There is no need for this. The first part of the nonce is used to mix with the key and the second part left intact.

xchacha20_encrypt(key, nonce, plaintext, blk_ctr = 0):
     subkey = hchacha20(key, nonce[0:15])
     chacha20_nonce = "\x00\x00\x00\x00" + nonce[16:23]

     return chacha20_encrypt(subkey, chacha20_nonce, plaintext, blk_ctr)

There is no need to encrypt the nonce. The nonce is already is random and remember the only key is the secret.

First the XChaCha20-Poly1305 basics

• Why one may need XChaCha20

  ChaCha20 is 20 round from the ChaCha family. The Bernstein version of ChaChax has a 64-bit nonce and 64 bit counter. Bernstein argued that this should be enough in the XSalsa paper

  There is a standard argument that a 64-bit nonce is long enough.
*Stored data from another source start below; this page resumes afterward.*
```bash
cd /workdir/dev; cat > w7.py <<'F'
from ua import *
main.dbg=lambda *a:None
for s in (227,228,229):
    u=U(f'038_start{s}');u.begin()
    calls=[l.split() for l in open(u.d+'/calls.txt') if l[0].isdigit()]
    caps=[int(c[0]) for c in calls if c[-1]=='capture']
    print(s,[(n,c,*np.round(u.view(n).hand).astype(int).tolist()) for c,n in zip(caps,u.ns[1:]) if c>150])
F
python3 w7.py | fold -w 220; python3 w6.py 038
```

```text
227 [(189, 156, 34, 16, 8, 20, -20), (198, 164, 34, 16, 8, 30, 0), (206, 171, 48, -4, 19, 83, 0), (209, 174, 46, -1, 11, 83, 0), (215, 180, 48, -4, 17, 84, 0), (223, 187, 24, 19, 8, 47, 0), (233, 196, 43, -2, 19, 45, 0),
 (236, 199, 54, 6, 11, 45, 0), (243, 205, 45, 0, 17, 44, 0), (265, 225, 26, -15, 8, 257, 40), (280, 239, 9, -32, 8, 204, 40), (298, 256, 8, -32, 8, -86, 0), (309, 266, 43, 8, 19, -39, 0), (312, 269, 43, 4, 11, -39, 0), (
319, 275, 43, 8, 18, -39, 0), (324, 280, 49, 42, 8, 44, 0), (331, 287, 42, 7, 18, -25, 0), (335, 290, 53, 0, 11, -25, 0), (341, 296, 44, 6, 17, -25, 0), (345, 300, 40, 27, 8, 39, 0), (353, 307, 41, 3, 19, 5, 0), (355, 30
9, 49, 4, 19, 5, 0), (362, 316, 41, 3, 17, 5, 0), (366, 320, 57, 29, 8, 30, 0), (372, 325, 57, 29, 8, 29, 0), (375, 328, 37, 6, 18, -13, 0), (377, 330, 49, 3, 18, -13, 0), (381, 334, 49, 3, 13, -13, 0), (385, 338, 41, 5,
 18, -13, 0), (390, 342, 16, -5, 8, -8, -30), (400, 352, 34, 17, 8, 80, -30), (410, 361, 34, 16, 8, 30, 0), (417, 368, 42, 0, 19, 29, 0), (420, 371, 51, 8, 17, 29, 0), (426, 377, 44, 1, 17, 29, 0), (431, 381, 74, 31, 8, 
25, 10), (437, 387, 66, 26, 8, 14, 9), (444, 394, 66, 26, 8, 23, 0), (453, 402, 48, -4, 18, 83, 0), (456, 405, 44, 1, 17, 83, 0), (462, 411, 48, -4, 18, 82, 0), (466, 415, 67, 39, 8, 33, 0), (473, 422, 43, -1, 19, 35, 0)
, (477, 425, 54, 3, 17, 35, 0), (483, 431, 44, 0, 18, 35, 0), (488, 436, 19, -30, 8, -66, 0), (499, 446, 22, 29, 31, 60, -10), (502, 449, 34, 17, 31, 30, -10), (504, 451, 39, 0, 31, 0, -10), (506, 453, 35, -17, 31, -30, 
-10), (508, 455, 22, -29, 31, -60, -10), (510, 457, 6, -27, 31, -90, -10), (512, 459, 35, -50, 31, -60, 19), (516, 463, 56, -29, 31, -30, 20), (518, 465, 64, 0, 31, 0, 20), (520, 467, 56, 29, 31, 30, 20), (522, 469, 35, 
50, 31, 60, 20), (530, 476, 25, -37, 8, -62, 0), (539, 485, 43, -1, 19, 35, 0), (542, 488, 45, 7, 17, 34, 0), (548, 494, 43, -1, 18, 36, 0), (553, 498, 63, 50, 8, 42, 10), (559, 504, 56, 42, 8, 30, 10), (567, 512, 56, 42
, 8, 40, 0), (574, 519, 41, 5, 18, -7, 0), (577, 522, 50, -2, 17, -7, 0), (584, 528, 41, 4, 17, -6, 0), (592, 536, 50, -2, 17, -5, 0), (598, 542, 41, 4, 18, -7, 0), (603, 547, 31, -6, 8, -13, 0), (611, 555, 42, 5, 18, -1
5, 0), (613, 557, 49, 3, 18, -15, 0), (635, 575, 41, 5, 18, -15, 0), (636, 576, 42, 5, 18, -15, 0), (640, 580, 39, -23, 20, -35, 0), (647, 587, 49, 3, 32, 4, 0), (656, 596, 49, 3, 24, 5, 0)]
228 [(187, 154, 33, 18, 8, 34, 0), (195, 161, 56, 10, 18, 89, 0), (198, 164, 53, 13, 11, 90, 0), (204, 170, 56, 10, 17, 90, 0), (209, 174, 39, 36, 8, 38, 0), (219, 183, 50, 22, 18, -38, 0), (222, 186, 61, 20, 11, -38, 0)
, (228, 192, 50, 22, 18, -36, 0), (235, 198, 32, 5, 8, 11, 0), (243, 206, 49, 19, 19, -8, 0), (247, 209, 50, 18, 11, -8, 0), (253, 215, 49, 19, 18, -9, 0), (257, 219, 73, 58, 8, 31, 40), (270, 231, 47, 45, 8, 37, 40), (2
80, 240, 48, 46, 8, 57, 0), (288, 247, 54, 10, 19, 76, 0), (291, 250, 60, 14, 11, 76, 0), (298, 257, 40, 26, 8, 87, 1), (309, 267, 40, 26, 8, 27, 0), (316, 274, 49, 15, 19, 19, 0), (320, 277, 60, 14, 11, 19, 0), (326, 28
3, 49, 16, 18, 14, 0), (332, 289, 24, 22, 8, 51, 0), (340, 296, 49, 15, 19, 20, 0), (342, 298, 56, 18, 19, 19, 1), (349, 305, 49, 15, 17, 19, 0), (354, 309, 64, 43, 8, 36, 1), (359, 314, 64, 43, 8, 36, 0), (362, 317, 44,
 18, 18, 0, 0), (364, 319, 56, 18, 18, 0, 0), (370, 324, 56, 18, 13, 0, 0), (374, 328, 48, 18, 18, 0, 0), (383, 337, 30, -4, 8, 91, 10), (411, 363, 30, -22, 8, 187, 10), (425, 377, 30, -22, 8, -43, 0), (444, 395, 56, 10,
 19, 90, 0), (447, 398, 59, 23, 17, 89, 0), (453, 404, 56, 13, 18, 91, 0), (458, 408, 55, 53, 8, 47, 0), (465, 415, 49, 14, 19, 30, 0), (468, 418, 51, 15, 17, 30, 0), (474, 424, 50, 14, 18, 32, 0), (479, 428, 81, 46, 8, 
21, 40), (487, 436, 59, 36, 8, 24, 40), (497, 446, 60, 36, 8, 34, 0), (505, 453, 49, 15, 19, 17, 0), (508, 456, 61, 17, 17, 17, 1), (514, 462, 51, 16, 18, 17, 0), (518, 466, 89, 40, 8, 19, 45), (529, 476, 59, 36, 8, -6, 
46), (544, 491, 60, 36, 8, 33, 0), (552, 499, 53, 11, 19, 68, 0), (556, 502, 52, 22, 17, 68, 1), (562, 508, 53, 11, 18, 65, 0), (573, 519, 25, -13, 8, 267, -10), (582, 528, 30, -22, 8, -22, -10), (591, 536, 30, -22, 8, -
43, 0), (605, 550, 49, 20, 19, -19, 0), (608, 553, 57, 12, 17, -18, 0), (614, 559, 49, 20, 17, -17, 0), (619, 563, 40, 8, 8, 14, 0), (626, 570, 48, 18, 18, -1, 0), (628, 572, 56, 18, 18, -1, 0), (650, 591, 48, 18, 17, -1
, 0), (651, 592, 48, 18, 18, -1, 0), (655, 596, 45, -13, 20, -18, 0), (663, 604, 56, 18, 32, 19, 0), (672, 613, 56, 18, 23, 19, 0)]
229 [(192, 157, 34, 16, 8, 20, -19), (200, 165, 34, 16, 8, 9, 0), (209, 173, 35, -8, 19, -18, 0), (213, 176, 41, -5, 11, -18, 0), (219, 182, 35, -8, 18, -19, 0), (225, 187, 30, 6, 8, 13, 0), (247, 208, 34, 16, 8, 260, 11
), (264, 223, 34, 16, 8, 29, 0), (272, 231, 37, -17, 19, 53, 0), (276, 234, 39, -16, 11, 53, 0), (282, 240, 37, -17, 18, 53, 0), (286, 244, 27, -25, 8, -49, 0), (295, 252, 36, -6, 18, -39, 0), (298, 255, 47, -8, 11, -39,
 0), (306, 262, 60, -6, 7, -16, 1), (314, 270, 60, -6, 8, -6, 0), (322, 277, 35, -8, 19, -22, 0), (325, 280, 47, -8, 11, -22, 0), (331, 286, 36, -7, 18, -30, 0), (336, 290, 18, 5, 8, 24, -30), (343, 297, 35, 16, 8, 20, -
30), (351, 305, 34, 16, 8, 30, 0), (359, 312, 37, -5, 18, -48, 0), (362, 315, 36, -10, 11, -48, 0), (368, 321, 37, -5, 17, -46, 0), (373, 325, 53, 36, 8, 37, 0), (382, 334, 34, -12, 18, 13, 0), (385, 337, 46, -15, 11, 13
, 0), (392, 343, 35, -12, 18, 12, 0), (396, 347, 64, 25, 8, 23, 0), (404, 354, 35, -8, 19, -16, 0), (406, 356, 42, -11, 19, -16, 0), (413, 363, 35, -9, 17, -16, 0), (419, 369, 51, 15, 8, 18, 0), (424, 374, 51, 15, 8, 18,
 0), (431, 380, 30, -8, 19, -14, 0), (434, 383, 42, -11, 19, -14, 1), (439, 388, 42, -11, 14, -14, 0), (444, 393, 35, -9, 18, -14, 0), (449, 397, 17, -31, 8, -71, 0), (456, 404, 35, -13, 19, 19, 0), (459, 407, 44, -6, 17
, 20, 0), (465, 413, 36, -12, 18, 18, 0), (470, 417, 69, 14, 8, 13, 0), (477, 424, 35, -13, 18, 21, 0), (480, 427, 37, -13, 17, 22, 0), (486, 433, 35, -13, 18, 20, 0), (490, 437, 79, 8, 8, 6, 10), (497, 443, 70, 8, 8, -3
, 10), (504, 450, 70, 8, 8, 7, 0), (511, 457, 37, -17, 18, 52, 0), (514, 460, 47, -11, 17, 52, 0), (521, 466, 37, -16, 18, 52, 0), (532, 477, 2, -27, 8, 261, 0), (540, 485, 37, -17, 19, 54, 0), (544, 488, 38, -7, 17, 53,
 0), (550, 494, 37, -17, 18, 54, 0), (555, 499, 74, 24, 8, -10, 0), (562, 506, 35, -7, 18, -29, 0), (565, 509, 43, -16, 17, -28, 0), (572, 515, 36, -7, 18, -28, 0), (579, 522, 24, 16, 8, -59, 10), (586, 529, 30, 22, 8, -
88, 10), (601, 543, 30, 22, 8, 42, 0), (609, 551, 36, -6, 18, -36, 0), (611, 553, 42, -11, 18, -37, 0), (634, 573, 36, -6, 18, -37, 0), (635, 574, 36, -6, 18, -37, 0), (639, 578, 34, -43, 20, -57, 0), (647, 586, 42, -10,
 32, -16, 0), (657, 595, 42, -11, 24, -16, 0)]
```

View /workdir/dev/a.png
Nonce security does not mean unpredictability; it means uniqueness. Applications can generate a nonce as a monotonic timestamp or simply a counter 1,2,3,...

  For long-lived keys, the 64-bit nonce of ChaCa20 is too short to use securely since with the birthday attack around the 2^32 messages one will have 50% of hitting the same random nonce that will at least result in the loss of the confidentiality.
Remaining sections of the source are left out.